Combine the Latest in GPU Compute and Display Technologies for Today’s AI Edge-Based Applications
March 30, 2022
Precise and accurate high-resolution imaging is a requirement in many applications, such as medical/healthcare. You certainly wouldn’t want your surgeon looking at a display that wasn’t as crisp and clear and as fast-reacting as possible.
Thanks to a host of innovations from ADLINK and some partners, those types of displays are available today.
The ADLINK embedded computers make use of NVIDIA’s GPUs to make AI-enabled platforms a reality. According to the company, ADLINK integrates the technology to effectively increase the bandwidth for transmitting image data both to the processor and then out to the display. With an assist from NVIDIA, this technology is known as GPUDirect®, which is essentially a way to remotely DMA your imaging data. The value-add from ADLINK is the ability to sequence the data in a way that optimizes the visualization.
An example of such a product family, shown here, is the EGX-MXM-A2000 mobile PCI Express module that’s designed with an embedded NVIDIA RTX™ A2000 device. It’s built to the MXM Type A specification, measuring 82 by 70 mm, and offers a peak performance of 9.3 TFLOPS.

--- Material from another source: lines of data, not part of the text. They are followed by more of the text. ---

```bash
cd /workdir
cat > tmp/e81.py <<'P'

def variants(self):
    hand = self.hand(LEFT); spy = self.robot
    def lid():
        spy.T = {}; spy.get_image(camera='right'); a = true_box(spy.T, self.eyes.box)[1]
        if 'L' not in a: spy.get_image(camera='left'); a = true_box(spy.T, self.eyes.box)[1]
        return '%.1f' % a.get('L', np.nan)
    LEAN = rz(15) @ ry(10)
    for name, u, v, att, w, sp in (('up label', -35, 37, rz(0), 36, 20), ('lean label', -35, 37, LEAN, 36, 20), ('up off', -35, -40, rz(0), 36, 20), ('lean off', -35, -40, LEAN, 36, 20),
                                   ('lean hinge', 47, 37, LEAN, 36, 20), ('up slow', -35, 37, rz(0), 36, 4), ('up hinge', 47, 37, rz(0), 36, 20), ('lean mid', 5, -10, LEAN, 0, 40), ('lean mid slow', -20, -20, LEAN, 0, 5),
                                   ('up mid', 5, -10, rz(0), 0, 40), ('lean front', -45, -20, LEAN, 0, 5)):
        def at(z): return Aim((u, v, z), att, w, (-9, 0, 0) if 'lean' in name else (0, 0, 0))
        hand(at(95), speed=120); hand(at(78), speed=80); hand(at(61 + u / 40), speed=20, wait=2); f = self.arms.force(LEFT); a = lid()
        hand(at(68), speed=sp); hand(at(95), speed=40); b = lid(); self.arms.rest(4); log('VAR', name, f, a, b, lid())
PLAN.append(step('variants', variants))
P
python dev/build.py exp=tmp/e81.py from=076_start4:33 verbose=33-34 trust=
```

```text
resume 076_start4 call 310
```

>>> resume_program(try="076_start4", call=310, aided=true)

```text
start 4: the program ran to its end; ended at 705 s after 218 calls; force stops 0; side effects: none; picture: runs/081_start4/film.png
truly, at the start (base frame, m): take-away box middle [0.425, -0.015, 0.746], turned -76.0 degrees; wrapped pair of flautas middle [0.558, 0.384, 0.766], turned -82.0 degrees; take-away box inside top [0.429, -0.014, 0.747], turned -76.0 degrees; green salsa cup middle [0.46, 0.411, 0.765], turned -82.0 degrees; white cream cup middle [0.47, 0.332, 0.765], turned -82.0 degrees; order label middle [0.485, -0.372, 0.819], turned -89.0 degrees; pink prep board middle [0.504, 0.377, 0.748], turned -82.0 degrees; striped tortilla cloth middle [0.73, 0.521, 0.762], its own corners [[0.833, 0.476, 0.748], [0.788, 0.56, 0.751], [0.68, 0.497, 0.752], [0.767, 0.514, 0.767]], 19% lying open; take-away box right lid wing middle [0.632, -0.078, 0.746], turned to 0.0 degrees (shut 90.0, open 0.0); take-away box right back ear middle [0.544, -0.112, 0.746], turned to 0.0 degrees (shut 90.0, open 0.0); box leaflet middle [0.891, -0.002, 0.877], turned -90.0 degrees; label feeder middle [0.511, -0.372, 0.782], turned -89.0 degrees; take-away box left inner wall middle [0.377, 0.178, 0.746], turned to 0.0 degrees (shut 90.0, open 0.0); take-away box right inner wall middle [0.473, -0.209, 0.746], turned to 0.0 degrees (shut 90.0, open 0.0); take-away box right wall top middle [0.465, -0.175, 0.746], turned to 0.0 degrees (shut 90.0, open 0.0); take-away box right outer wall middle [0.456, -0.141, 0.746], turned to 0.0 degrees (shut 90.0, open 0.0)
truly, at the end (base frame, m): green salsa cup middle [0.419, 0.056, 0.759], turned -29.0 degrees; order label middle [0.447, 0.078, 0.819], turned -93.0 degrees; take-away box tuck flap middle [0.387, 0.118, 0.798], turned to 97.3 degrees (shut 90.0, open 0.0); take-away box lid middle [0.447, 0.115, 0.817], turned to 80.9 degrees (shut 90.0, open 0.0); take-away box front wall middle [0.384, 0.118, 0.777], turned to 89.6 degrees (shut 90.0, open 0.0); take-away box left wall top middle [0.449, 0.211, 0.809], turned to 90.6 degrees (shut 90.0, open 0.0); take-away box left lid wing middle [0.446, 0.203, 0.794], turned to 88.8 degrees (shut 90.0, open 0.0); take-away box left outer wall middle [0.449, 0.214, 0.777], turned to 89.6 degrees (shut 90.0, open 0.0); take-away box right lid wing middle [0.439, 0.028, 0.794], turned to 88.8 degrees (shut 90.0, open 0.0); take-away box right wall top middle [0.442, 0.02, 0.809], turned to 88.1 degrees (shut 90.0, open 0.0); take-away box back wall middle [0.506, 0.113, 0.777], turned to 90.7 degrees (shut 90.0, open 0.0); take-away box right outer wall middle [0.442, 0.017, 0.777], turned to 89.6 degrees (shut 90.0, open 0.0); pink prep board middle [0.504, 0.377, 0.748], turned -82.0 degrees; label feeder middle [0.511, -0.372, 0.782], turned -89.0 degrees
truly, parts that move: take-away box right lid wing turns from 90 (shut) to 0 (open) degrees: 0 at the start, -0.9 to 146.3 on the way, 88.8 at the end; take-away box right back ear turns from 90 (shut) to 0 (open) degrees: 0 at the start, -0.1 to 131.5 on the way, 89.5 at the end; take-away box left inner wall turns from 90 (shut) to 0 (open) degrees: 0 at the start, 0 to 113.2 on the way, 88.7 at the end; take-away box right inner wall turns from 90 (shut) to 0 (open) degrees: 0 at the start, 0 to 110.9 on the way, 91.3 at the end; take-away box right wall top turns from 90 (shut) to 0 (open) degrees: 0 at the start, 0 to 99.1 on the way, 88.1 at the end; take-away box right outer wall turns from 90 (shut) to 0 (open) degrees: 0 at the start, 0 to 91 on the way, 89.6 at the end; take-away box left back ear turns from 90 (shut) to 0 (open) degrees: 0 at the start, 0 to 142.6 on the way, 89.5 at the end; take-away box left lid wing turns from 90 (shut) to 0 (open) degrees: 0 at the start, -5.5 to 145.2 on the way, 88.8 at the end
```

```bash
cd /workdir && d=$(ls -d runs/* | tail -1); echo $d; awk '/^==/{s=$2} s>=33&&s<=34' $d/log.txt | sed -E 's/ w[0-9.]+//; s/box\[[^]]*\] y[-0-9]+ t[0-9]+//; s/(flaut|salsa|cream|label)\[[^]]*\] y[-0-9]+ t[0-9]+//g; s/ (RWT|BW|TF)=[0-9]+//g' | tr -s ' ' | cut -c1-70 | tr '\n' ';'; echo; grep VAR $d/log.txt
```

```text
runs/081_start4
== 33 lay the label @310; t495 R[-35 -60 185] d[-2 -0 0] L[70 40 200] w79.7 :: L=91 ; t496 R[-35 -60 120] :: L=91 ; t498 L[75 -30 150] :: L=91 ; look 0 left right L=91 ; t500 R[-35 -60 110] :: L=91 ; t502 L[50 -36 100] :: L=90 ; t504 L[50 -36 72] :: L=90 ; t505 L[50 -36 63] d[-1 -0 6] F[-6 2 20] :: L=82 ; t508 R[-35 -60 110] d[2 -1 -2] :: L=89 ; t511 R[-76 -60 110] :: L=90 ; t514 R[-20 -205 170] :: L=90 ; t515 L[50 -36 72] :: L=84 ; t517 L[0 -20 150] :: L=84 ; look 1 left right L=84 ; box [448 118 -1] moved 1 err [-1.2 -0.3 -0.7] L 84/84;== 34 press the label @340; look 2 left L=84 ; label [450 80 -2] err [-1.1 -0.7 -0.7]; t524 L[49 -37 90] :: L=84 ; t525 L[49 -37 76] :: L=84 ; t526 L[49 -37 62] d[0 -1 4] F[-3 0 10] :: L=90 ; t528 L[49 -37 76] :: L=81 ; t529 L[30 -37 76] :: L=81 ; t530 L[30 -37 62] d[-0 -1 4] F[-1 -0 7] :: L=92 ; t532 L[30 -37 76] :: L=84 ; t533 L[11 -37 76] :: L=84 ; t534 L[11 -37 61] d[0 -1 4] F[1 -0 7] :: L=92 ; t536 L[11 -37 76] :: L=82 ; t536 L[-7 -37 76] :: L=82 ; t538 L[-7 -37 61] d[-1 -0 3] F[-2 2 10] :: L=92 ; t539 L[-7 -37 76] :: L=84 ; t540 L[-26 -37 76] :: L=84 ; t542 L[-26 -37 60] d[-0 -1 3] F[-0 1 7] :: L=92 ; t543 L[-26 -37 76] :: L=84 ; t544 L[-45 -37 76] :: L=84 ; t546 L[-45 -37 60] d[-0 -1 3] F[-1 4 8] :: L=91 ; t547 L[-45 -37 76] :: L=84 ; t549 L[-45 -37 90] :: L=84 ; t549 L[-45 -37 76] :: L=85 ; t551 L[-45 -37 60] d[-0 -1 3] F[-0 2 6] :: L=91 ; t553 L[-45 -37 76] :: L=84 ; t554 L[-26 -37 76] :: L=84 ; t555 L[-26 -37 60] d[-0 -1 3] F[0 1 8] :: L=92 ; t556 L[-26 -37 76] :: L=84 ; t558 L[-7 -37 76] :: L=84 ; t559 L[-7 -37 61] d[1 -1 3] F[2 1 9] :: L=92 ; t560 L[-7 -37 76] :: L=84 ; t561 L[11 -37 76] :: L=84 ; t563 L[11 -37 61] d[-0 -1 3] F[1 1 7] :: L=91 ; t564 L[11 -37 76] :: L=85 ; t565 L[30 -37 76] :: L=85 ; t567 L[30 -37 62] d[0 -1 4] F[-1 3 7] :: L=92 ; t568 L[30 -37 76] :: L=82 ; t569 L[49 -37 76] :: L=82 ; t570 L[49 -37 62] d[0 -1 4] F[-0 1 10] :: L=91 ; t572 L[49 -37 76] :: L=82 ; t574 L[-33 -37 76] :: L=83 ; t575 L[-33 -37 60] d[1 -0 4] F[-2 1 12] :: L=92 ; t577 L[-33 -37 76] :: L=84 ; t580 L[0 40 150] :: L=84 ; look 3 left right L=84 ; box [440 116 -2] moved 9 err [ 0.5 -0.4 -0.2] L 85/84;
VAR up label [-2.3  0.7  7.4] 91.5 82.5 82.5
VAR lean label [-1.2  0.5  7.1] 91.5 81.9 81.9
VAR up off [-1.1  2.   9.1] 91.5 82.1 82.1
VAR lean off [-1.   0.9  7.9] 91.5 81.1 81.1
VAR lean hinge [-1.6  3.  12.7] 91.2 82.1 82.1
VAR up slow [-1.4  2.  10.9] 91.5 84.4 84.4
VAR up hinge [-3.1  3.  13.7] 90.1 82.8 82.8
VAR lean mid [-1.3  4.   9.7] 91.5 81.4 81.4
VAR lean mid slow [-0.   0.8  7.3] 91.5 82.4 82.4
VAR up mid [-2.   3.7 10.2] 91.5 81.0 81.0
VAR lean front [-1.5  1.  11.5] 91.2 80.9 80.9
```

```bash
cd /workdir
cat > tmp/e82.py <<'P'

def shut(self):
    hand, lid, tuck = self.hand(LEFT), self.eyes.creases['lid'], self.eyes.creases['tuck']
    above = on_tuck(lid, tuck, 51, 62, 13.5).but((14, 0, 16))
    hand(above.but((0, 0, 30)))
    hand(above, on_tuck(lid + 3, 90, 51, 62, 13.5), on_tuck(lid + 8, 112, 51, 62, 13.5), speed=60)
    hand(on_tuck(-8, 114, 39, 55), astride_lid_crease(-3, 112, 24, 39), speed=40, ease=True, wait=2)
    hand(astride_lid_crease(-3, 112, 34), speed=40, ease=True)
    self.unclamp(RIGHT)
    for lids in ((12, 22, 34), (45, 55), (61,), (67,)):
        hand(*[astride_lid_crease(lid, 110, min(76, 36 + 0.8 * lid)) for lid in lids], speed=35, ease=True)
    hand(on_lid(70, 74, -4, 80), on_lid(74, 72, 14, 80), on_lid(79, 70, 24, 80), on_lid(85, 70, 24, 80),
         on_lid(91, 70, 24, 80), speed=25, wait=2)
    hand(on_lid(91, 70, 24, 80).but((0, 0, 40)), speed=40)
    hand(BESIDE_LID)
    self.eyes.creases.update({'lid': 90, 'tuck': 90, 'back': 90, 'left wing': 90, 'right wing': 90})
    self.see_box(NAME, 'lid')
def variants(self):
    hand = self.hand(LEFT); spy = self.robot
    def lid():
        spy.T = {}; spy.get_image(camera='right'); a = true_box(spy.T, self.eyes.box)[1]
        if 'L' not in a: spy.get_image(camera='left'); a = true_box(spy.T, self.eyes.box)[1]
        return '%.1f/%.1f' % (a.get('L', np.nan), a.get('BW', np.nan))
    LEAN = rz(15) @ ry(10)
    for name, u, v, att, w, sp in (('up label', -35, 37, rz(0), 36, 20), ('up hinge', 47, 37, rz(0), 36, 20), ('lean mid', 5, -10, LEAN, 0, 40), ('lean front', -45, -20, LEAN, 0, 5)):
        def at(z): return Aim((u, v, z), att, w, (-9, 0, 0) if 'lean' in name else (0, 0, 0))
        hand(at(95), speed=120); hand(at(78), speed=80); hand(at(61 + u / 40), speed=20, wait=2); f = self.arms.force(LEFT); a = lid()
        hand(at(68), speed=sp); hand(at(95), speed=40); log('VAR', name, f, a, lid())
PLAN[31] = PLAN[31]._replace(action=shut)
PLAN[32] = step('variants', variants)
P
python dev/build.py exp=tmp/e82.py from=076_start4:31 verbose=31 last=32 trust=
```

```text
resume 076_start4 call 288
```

Combining the knowledge from the likes of ADLINK and AUO helps designers construct AI-enabled systems that offer the latest in display technology. One great example is the EGX-MXM-A2000 mobile PCI Express module family.
In addition, by partnering with AUO, an expert in optoelectronics, ADLINK gets the best of both worlds. AUO offers leading-edge display technology, including various touch-panel solutions that can dramatically shrink the size of the display, or they can reduce the power consumption for mobile applications. Depending on where the platform is utilized, such features can be critical.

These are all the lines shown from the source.